Gonzalo Lardies, senior equity fund manager at Andbank: “A new environment of uncertainty is now opening up, but the market has already partially priced in this situation on Friday, so if it does not worsen, the impact should not be Very important. The risk is that the situation will worsen and that there will be contagion in the region.
Alfonso Benito, investment director at Dunas Capital: “I wouldn’t expect big declines given the way Israel has defended its air shield. We should see defense companies increase, oil and gas increase, while airlines may decline. Bonds will rise, but I don’t think excessively so. Investors could take advantage of this to partially correct the increases of recent months.”
Diego Fernandez, chief investment officer at A&G Banco: “I expect risk assets to trade lower at the open and we will be patient to buy. Seasonally more complicated months are beginning.
Joachim Klement, strategist at Liberum: “The reaction will depend a lot on how Israel reacts today and the ability of the United States to contain Benjamin Netanyahu. »
“In the coming days, stock markets will focus on the geopolitical situation rather than the action of central banks or the strength of the American economy. Therefore, we expect the recovery to stall until things become clearer if the situation in Iran and Israel calms down.
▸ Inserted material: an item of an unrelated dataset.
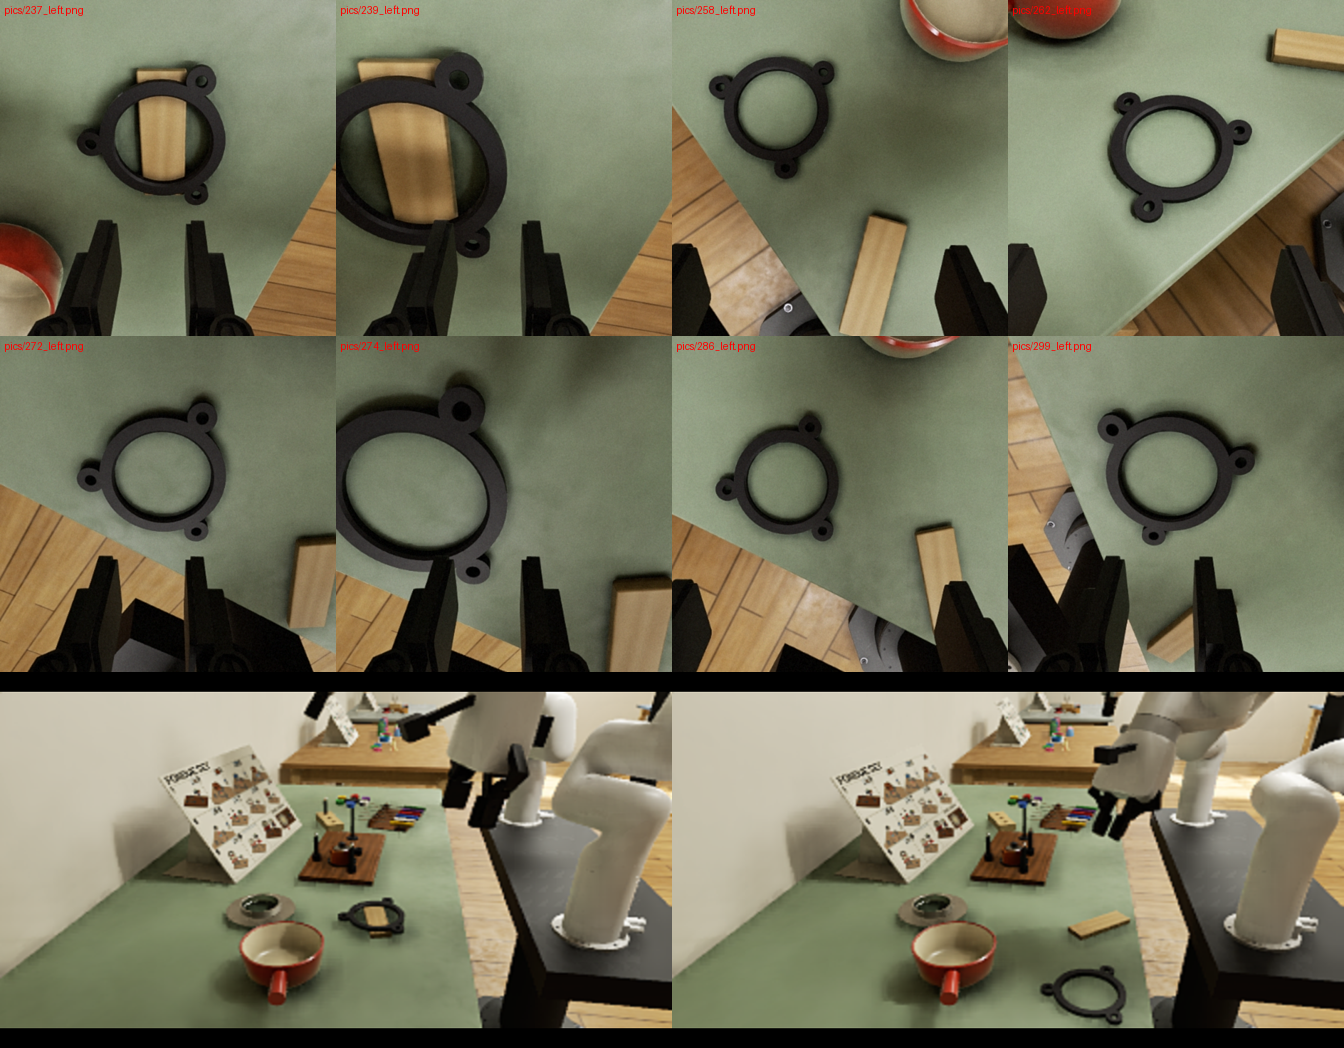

If we end up in a war between Israel and Iran, the rally will be blocked for longer.”
Mark Matthews, strategist at Bank Julius Baer in Singapore: “The good thing is that Iran warned well in advance of the attack. Military analysts say this was done in a way to minimize casualties. I don’t see why this would lead to further lowering of Fed rate expectations or a sharp rise in the price of oil. Iran is trying to defuse this situation, as is the United States. The key is knowing what Israel’s response will be, and then Iran’s response. If Israel carries out a de-escalation strike, and the Iranians then launch an even more de-escalation strike, then it will be over. »
Geoff Yu, senior EMEA strategist at BNY Mellon in London: “There is room to accumulate more dollars, even with recent buying after the CPI data. Our clients remain overweight on the euro, the Canadian dollar and certain high carry currencies like the Mexican peso, so this is where we would watch for a rotation in favor of the greenback.
Neil Shearing, chief economist at Capital Economics in London: “Our sense is that events in the Middle East will strengthen the case for the Fed to take a more cautious approach to rate cuts, but they will not prevent it.” not to completely reduce its rates. We are planning the first move in September. And assuming energy prices don’t soar over the next month, we expect the ECB and BOE to make cuts in June.”